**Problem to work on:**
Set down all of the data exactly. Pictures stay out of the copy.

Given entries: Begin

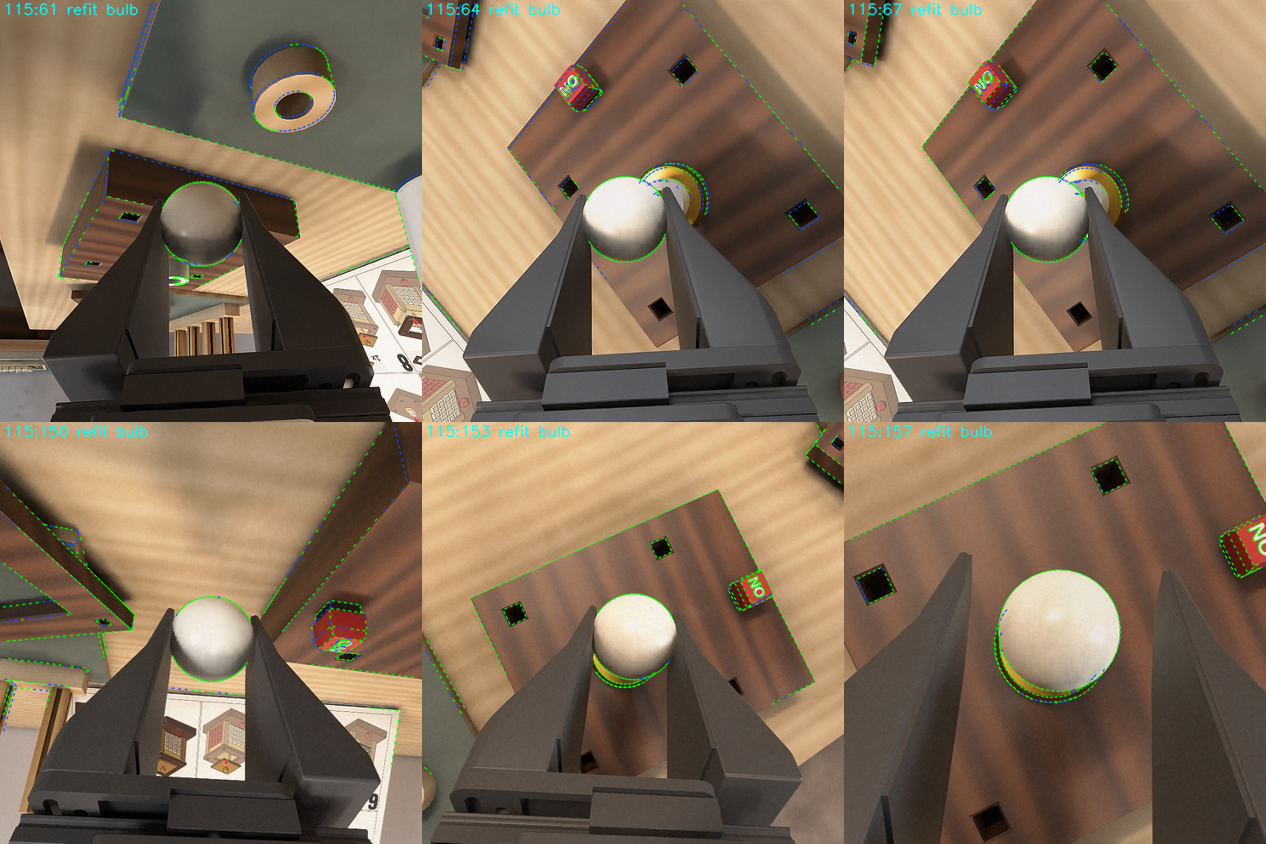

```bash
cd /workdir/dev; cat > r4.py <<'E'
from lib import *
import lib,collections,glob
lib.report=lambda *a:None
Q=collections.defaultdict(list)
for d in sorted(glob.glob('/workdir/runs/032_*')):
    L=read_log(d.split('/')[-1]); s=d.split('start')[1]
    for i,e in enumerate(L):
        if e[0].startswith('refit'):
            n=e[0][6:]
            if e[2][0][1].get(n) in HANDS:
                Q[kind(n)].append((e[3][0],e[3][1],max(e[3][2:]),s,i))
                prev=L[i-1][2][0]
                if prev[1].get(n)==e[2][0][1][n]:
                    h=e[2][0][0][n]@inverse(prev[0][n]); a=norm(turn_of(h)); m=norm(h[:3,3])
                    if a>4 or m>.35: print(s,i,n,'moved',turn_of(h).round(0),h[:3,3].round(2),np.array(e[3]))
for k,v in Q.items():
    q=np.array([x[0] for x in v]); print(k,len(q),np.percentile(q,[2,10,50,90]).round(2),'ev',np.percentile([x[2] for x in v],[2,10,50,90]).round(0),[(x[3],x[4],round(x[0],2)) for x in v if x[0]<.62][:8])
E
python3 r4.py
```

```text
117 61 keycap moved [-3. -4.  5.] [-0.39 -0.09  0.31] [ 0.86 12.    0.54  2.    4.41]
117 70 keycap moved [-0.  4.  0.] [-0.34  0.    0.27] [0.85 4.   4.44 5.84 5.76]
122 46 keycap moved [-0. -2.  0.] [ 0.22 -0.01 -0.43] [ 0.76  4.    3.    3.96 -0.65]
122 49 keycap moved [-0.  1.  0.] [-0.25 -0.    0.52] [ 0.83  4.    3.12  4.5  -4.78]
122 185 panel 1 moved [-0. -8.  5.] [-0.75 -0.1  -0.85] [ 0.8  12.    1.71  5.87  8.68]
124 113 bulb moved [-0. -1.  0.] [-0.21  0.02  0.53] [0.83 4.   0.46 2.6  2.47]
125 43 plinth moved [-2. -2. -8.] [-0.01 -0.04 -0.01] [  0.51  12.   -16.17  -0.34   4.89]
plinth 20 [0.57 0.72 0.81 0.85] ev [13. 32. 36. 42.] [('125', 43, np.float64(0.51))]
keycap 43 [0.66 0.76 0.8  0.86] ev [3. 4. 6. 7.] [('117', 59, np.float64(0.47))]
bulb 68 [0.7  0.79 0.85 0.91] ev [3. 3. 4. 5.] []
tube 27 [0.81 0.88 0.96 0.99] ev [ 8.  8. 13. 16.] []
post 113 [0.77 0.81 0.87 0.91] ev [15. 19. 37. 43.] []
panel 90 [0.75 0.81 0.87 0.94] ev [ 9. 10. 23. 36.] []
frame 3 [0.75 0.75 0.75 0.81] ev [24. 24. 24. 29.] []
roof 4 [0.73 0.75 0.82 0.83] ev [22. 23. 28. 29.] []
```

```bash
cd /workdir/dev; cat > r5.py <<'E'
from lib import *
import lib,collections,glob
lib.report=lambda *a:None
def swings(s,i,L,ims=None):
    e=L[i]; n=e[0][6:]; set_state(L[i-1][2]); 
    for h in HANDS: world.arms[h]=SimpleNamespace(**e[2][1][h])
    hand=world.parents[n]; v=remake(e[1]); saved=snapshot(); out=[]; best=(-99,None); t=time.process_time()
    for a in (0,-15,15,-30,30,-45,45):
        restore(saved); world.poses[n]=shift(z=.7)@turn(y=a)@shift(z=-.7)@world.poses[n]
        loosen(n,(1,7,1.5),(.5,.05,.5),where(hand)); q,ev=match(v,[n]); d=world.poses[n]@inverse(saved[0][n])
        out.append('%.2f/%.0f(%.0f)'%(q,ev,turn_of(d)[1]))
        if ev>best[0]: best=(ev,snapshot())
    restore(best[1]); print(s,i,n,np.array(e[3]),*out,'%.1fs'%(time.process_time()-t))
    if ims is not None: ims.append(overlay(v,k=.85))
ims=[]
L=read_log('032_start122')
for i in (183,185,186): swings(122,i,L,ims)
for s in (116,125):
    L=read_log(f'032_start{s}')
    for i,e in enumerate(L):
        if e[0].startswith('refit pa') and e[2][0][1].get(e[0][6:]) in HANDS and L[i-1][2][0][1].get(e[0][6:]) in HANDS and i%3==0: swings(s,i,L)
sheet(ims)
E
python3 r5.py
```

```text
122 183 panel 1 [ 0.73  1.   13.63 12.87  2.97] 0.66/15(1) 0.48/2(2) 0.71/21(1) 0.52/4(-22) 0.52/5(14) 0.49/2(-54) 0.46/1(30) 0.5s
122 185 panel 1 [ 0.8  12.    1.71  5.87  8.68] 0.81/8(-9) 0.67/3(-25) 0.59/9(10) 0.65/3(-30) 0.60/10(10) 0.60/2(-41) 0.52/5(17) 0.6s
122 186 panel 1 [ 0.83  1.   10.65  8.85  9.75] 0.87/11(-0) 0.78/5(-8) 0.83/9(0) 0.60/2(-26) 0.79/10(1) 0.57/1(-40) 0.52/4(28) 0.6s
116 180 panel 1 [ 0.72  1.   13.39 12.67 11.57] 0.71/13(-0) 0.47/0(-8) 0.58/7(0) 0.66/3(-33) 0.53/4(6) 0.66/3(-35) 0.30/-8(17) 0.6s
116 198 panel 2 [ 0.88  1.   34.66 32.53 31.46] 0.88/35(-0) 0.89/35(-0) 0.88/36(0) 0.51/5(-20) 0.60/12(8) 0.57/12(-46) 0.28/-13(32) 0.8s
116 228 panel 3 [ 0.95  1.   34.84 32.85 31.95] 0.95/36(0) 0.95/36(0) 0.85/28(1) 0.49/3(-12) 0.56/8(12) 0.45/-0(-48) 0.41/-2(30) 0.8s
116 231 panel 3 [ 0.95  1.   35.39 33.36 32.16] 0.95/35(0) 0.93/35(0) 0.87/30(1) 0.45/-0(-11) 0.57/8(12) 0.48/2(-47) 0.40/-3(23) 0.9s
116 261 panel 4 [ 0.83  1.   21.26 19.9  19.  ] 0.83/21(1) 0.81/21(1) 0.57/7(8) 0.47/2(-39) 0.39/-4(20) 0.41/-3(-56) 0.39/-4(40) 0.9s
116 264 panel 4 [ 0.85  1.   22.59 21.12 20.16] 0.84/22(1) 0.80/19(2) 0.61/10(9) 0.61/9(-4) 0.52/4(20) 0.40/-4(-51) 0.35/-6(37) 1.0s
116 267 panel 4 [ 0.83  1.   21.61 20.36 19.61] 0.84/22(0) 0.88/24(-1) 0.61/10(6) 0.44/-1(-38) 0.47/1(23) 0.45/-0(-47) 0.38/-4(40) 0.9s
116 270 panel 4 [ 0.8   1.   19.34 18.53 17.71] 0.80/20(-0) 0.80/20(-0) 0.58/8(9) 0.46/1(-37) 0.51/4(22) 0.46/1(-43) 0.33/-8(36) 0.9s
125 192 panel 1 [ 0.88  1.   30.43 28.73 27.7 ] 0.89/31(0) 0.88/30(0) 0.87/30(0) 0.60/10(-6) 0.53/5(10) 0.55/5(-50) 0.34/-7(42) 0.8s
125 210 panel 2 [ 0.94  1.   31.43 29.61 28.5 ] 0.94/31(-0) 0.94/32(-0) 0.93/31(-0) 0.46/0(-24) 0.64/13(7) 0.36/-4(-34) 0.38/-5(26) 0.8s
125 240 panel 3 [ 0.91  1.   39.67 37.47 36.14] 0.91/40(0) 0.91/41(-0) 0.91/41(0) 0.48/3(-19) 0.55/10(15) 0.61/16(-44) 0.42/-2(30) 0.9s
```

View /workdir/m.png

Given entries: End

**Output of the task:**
```bash
cd /workdir/dev; cat > r4.py <<'E'
from lib import *
import lib,collections,glob
lib.report=lambda *a:None
Q=collections.defaultdict(list)
for d in sorted(glob.glob('/workdir/runs/032_*')):
    L=read_log(d.split('/')[-1]); s=d.split('start')[1]
    for i,e in enumerate(L):
        if e[0].startswith('refit'):
            n=e[0][6:]
            if e[2][0][1].get(n) in HANDS:
                Q[kind(n)].append((e[3][0],e[3][1],max(e[3][2:]),s,i))
                prev=L[i-1][2][0]
                if prev[1].get(n)==e[2][0][1][n]:
                    h=e[2][0][0][n]@inverse(prev[0][n]); a=norm(turn_of(h)); m=norm(h[:3,3])
                    if a>4 or m>.35: print(s,i,n,'moved',turn_of(h).round(0),h[:3,3].round(2),np.array(e[3]))
for k,v in Q.items():
    q=np.array([x[0] for x in v]); print(k,len(q),np.percentile(q,[2,10,50,90]).round(2),'ev',np.percentile([x[2] for x in v],[2,10,50,90]).round(0),[(x[3],x[4],round(x[0],2)) for x in v if x[0]<.62][:8])
E
python3 r4.py
```

```text
117 61 keycap moved [-3. -4.  5.] [-0.39 -0.09  0.31] [ 0.86 12.    0.54  2.    4.41]
117 70 keycap moved [-0.  4.  0.] [-0.34  0.    0.27] [0.85 4.   4.44 5.84 5.76]
122 46 keycap moved [-0. -2.  0.] [ 0.22 -0.01 -0.43] [ 0.76  4.    3.    3.96 -0.65]
122 49 keycap moved [-0.  1.  0.] [-0.25 -0.    0.52] [ 0.83  4.    3.12  4.5  -4.78]
122 185 panel 1 moved [-0. -8.  5.] [-0.75 -0.1  -0.85] [ 0.8  12.    1.71  5.87  8.68]
124 113 bulb moved [-0. -1.  0.] [-0.21  0.02  0.53] [0.83 4.   0.46 2.6  2.47]
125 43 plinth moved [-2. -2. -8.] [-0.01 -0.04 -0.01] [  0.51  12.   -16.17  -0.34   4.89]
plinth 20 [0.57 0.72 0.81 0.85] ev [13. 32. 36. 42.] [('125', 43, np.float64(0.51))]
keycap 43 [0.66 0.76 0.8  0.86] ev [3. 4. 6. 7.] [('117', 59, np.float64(0.47))]
bulb 68 [0.7  0.79 0.85 0.91] ev [3. 3. 4. 5.] []
tube 27 [0.81 0.88 0.96 0.99] ev [ 8.  8. 13. 16.] []
post 113 [0.77 0.81 0.87 0.91] ev [15. 19. 37. 43.] []
panel 90 [0.75 0.81 0.87 0.94] ev [ 9. 10. 23. 36.] []
frame 3 [0.75 0.75 0.75 0.81] ev [24. 24. 24. 29.] []
roof 4 [0.73 0.75 0.82 0.83] ev [22. 23. 28. 29.] []
```

```bash
cd /workdir/dev; cat > r5.py <<'E'
from lib import *
import lib,collections,glob
lib.report=lambda *a:None
def swings(s,i,L,ims=None):
    e=L[i]; n=e[0][6:]; set_state(L[i-1][2]); 
    for h in HANDS: world.arms[h]=SimpleNamespace(**e[2][1][h])
    hand=world.parents[n]; v=remake(e[1]); saved=snapshot(); out=[]; best=(-99,None); t=time.process_time()
    for a in (0,-15,15,-30,30,-45,45):
        restore(saved); world.poses[n]=shift(z=.7)@turn(y=a)@shift(z=-.7)@world.poses[n]
        loosen(n,(1,7,1.5),(.5,.05,.5),where(hand)); q,ev=match(v,[n]); d=world.poses[n]@inverse(saved[0][n])
        out.append('%.2f/%.0f(%.0f)'%(q,ev,turn_of(d)[1]))
        if ev>best[0]: best=(ev,snapshot())
    restore(best[1]); print(s,i,n,np.array(e[3]),*out,'%.1fs'%(time.process_time()-t))
    if ims is not None: ims.append(overlay(v,k=.85))
ims=[]
L=read_log('032_start122')
for i in (183,185,186): swings(122,i,L,ims)
for s in (116,125):
    L=read_log(f'032_start{s}')
    for i,e in enumerate(L):
        if e[0].startswith('refit pa') and e[2][0][1].get(e[0][6:]) in HANDS and L[i-1][2][0][1].get(e[0][6:]) in HANDS and i%3==0: swings(s,i,L)
sheet(ims)
E
python3 r5.py
```

```text
122 183 panel 1 [ 0.73  1.   13.63 12.87  2.97] 0.66/15(1) 0.48/2(2) 0.71/21(1) 0.52/4(-22) 0.52/5(14) 0.49/2(-54) 0.46/1(30) 0.5s
122 185 panel 1 [ 0.8  12.    1.71  5.87  8.68] 0.81/8(-9) 0.67/3(-25) 0.59/9(10) 0.65/3(-30) 0.60/10(10) 0.60/2(-41) 0.52/5(17) 0.6s
122 186 panel 1 [ 0.83  1.   10.65  8.85  9.75] 0.87/11(-0) 0.78/5(-8) 0.83/9(0) 0.60/2(-26) 0.79/10(1) 0.57/1(-40) 0.52/4(28) 0.6s
116 180 panel 1 [ 0.72  1.   13.39 12.67 11.57] 0.71/13(-0) 0.47/0(-8) 0.58/7(0) 0.66/3(-33) 0.53/4(6) 0.66/3(-35) 0.30/-8(17) 0.6s
116 198 panel 2 [ 0.88  1.   34.66 32.53 31.46] 0.88/35(-0) 0.89/35(-0) 0.88/36(0) 0.51/5(-20) 0.60/12(8) 0.57/12(-46) 0.28/-13(32) 0.8s
116 228 panel 3 [ 0.95  1.   34.84 32.85 31.95] 0.95/36(0) 0.95/36(0) 0.85/28(1) 0.49/3(-12) 0.56/8(12) 0.45/-0(-48) 0.41/-2(30) 0.8s
116 231 panel 3 [ 0.95  1.   35.39 33.36 32.16] 0.95/35(0) 0.93/35(0) 0.87/30(1) 0.45/-0(-11) 0.57/8(12) 0.48/2(-47) 0.40/-3(23) 0.9s
116 261 panel 4 [ 0.83  1.   21.26 19.9  19.  ] 0.83/21(1) 0.81/21(1) 0.57/7(8) 0.47/2(-39) 0.39/-4(20) 0.41/-3(-56) 0.39/-4(40) 0.9s
116 264 panel 4 [ 0.85  1.   22.59 21.12 20.16] 0.84/22(1) 0.80/19(2) 0.61/10(9) 0.61/9(-4) 0.52/4(20) 0.40/-4(-51) 0.35/-6(37) 1.0s
116 267 panel 4 [ 0.83  1.   21.61 20.36 19.61] 0.84/22(0) 0.88/24(-1) 0.61/10(6) 0.44/-1(-38) 0.47/1(23) 0.45/-0(-47) 0.38/-4(40) 0.9s
116 270 panel 4 [ 0.8   1.   19.34 18.53 17.71] 0.80/20(-0) 0.80/20(-0) 0.58/8(9) 0.46/1(-37) 0.51/4(22) 0.46/1(-43) 0.33/-8(36) 0.9s
125 192 panel 1 [ 0.88  1.   30.43 28.73 27.7 ] 0.89/31(0) 0.88/30(0) 0.87/30(0) 0.60/10(-6) 0.53/5(10) 0.55/5(-50) 0.34/-7(42) 0.8s
125 210 panel 2 [ 0.94  1.   31.43 29.61 28.5 ] 0.94/31(-0) 0.94/32(-0) 0.93/31(-0) 0.46/0(-24) 0.64/13(7) 0.36/-4(-34) 0.38/-5(26) 0.8s
125 240 panel 3 [ 0.91  1.   39.67 37.47 36.14] 0.91/40(0) 0.91/41(-0) 0.91/41(0) 0.48/3(-19) 0.55/10(15) 0.61/16(-44) 0.42/-2(30) 0.9s
```

View /workdir/m.png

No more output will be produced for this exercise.